AI, labour and natural resources in Santiago

Last week in Santiago, Chile, I had the tremendous opportunity to give a keynote speech at the 4th annual workshop of the Millennium Nucleus on the Evolution of Work (M-NEW), of which I am also a senior international member. This interdisciplinary workshop brought together labour scholars from various parts of Latin America and beyond. I really liked the inspiring talks and the friendly and stimulating interactions with colleagues.

Credits: M-NEW

My own talk drew on my multi-year research programme on the crucial yet invisible human labor behind the global production of artificial intelligence. I first examined the evolution of this form of work over the last two decades, demonstrating that while its core functions in the development of smart systems have remained consistent, the scope and volume of such tasks have expanded significantly. I then analyzed the organization of this labour at the intersection of three trends in recent globalization: outsourcing, offshoring, and digitalization. These dynamics account for the marginalization of these workers within the tech industry and the relocation of their labor to lower-wage countries. Based on these insights, I described four cases—Venezuela, Argentina, Brazil, and Chile—highlighting the diverse effects of local conditions.

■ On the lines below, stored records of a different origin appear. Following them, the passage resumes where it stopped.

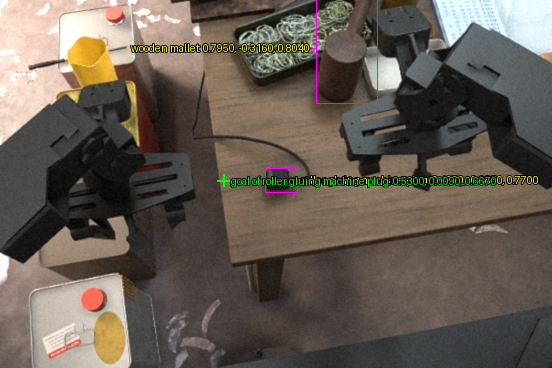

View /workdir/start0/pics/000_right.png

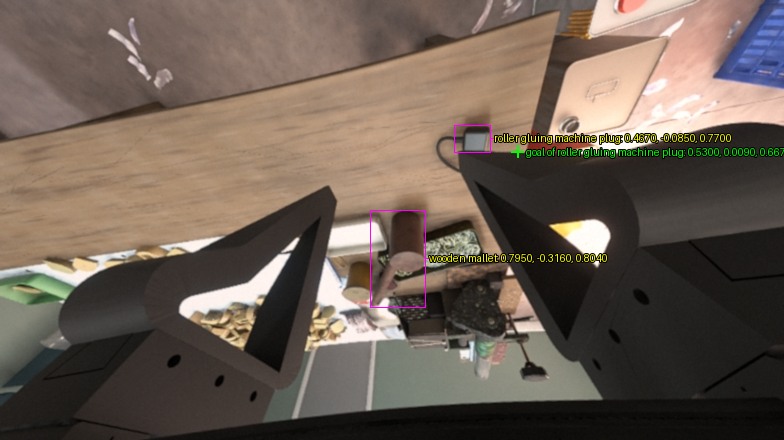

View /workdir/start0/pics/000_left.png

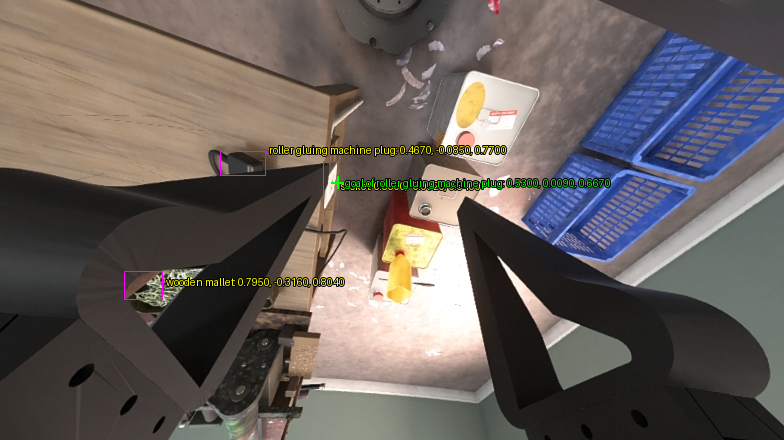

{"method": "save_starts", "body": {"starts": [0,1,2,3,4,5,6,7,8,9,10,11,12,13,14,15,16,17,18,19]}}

I concluded by identifying emerging scientific and policy challenges, particularly concerning the recognition of skills, and the place of the informal economy.

Credits: M-NEW

The following week, still in Santiago, I was excited to participate in the kick-off meeting of the new research project SEED (“Social and Environmental Effects of Data connectivity: Hybrid ecologies of transoceanic cables and data centers in Chile and France”), a collaboration between my research group DiPLab and another Millennium Nucleus, FAIR (“Futures of Artificial Intelligence Research”). SEED received joint funding from the ECOS-SUD programme (France) and ANID (Chile) to analyse the AI value chain, from its production and development to its impact on employment, use and environmental consequences, by studying the Valparaíso-Santiago de Chile and Marseille-Paris axes.

Credits: FAIR

My presentation introduced the concept of the ‘dual footprint’ as a heuristic device to capture the commonalities and interdependencies between the different impacts of AI on the natural and social surroundings that supply resources for its production and use. I framed the AI industry as a value chain that spans national boundaries and perpetuates inherited global inequalities. The countries that drive AI development generate a massive demand for inputs and trigger social costs that, through the value chain, largely fall on more peripheral actors. The arrangements in place distribute the costs and benefits of AI unequally, resulting in unsustainable practices and preventing the upward mobility of more disadvantaged countries. The dual footprint grasps how the environmental and social dimensions of AI emanate from similar underlying socio-economic processes and geographical trajectories.